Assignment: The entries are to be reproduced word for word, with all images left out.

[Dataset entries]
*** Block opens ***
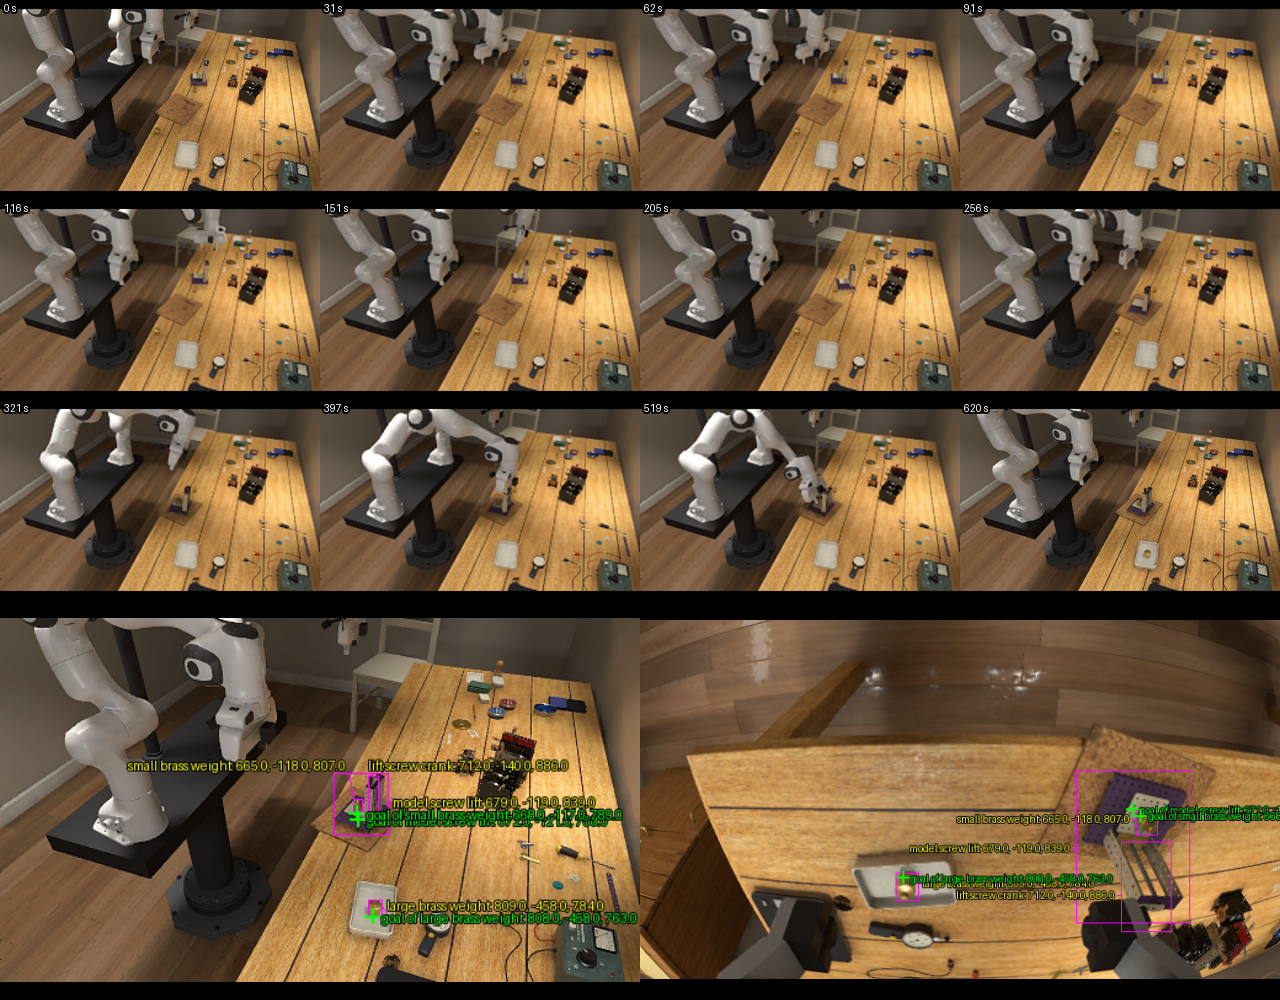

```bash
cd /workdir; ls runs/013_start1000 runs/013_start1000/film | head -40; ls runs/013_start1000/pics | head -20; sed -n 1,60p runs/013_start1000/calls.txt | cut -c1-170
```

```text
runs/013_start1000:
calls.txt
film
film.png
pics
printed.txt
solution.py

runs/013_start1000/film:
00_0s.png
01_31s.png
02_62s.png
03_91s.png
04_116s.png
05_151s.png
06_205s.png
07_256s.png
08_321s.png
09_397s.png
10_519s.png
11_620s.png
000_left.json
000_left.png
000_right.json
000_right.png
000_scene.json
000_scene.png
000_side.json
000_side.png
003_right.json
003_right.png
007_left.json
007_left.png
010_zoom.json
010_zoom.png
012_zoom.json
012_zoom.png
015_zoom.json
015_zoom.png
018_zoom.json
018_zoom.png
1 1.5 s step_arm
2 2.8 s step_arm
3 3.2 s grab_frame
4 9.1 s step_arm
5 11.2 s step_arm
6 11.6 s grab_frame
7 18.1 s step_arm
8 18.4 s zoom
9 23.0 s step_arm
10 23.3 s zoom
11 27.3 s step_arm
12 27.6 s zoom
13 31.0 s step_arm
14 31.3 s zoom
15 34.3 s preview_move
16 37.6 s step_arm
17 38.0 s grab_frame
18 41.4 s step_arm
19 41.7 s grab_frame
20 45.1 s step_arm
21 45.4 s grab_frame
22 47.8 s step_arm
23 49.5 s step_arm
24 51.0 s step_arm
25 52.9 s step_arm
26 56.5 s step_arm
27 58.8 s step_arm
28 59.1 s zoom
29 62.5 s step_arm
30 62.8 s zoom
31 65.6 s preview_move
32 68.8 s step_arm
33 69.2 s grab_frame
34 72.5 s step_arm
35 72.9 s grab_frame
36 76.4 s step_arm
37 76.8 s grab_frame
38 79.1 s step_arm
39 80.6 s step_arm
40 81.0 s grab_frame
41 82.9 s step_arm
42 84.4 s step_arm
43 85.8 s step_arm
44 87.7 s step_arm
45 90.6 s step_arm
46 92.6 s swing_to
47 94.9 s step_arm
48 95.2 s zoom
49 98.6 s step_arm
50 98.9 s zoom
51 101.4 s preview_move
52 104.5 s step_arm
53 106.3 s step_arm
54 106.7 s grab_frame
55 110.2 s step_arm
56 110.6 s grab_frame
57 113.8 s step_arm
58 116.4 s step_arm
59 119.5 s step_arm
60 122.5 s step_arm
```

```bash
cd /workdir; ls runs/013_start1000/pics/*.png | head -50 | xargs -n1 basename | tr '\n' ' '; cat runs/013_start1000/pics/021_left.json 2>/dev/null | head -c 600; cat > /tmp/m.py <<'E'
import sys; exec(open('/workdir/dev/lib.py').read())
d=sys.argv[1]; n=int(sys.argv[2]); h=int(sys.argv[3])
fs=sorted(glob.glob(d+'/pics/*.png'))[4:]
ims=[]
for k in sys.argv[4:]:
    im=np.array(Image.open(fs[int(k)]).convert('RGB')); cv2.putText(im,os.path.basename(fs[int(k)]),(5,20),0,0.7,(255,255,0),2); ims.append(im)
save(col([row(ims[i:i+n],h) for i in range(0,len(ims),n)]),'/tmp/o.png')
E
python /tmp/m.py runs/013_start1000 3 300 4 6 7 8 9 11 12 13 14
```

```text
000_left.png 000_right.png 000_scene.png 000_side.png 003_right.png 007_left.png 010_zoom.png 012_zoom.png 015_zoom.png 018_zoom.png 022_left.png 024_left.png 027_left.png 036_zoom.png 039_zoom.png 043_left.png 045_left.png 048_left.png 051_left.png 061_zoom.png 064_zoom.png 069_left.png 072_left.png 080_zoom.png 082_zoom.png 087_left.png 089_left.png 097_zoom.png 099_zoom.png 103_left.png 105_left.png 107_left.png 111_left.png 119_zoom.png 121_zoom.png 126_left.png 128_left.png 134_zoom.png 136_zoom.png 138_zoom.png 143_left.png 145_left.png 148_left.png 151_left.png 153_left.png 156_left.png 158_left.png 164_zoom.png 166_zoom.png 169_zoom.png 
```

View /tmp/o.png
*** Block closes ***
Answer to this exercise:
```bash
cd /workdir; ls runs/013_start1000 runs/013_start1000/film | head -40; ls runs/013_start1000/pics | head -20; sed -n 1,60p runs/013_start1000/calls.txt | cut -c1-170
```

```text
runs/013_start1000:
calls.txt
film
film.png
pics
printed.txt
solution.py

runs/013_start1000/film:
00_0s.png
01_31s.png
02_62s.png
03_91s.png
04_116s.png
05_151s.png
06_205s.png
07_256s.png
08_321s.png
09_397s.png
10_519s.png
11_620s.png
000_left.json
000_left.png
000_right.json
000_right.png
000_scene.json
000_scene.png
000_side.json
000_side.png
003_right.json
003_right.png
007_left.json
007_left.png
010_zoom.json
010_zoom.png
012_zoom.json
012_zoom.png
015_zoom.json
015_zoom.png
018_zoom.json
018_zoom.png
1 1.5 s step_arm
2 2.8 s step_arm
3 3.2 s grab_frame
4 9.1 s step_arm
5 11.2 s step_arm
6 11.6 s grab_frame
7 18.1 s step_arm
8 18.4 s zoom
9 23.0 s step_arm
10 23.3 s zoom
11 27.3 s step_arm
12 27.6 s zoom
13 31.0 s step_arm
14 31.3 s zoom
15 34.3 s preview_move
16 37.6 s step_arm
17 38.0 s grab_frame
18 41.4 s step_arm
19 41.7 s grab_frame
20 45.1 s step_arm
21 45.4 s grab_frame
22 47.8 s step_arm
23 49.5 s step_arm
24 51.0 s step_arm
25 52.9 s step_arm
26 56.5 s step_arm
27 58.8 s step_arm
28 59.1 s zoom
29 62.5 s step_arm
30 62.8 s zoom
31 65.6 s preview_move
32 68.8 s step_arm
33 69.2 s grab_frame
34 72.5 s step_arm
35 72.9 s grab_frame
36 76.4 s step_arm
37 76.8 s grab_frame
38 79.1 s step_arm
39 80.6 s step_arm
40 81.0 s grab_frame
41 82.9 s step_arm
42 84.4 s step_arm
43 85.8 s step_arm
44 87.7 s step_arm
45 90.6 s step_arm
46 92.6 s swing_to
47 94.9 s step_arm
48 95.2 s zoom
49 98.6 s step_arm
50 98.9 s zoom
51 101.4 s preview_move
52 104.5 s step_arm
53 106.3 s step_arm
54 106.7 s grab_frame
55 110.2 s step_arm
56 110.6 s grab_frame
57 113.8 s step_arm
58 116.4 s step_arm
59 119.5 s step_arm
60 122.5 s step_arm
```

```bash
cd /workdir; ls runs/013_start1000/pics/*.png | head -50 | xargs -n1 basename | tr '\n' ' '; cat runs/013_start1000/pics/021_left.json 2>/dev/null | head -c 600; cat > /tmp/m.py <<'E'
import sys; exec(open('/workdir/dev/lib.py').read())
d=sys.argv[1]; n=int(sys.argv[2]); h=int(sys.argv[3])
fs=sorted(glob.glob(d+'/pics/*.png'))[4:]
ims=[]
for k in sys.argv[4:]:
    im=np.array(Image.open(fs[int(k)]).convert('RGB')); cv2.putText(im,os.path.basename(fs[int(k)]),(5,20),0,0.7,(255,255,0),2); ims.append(im)
save(col([row(ims[i:i+n],h) for i in range(0,len(ims),n)]),'/tmp/o.png')
E
python /tmp/m.py runs/013_start1000 3 300 4 6 7 8 9 11 12 13 14
```

```text
000_left.png 000_right.png 000_scene.png 000_side.png 003_right.png 007_left.png 010_zoom.png 012_zoom.png 015_zoom.png 018_zoom.png 022_left.png 024_left.png 027_left.png 036_zoom.png 039_zoom.png 043_left.png 045_left.png 048_left.png 051_left.png 061_zoom.png 064_zoom.png 069_left.png 072_left.png 080_zoom.png 082_zoom.png 087_left.png 089_left.png 097_zoom.png 099_zoom.png 103_left.png 105_left.png 107_left.png 111_left.png 119_zoom.png 121_zoom.png 126_left.png 128_left.png 134_zoom.png 136_zoom.png 138_zoom.png 143_left.png 145_left.png 148_left.png 151_left.png 153_left.png 156_left.png 158_left.png 164_zoom.png 166_zoom.png 169_zoom.png 
```

View /tmp/o.png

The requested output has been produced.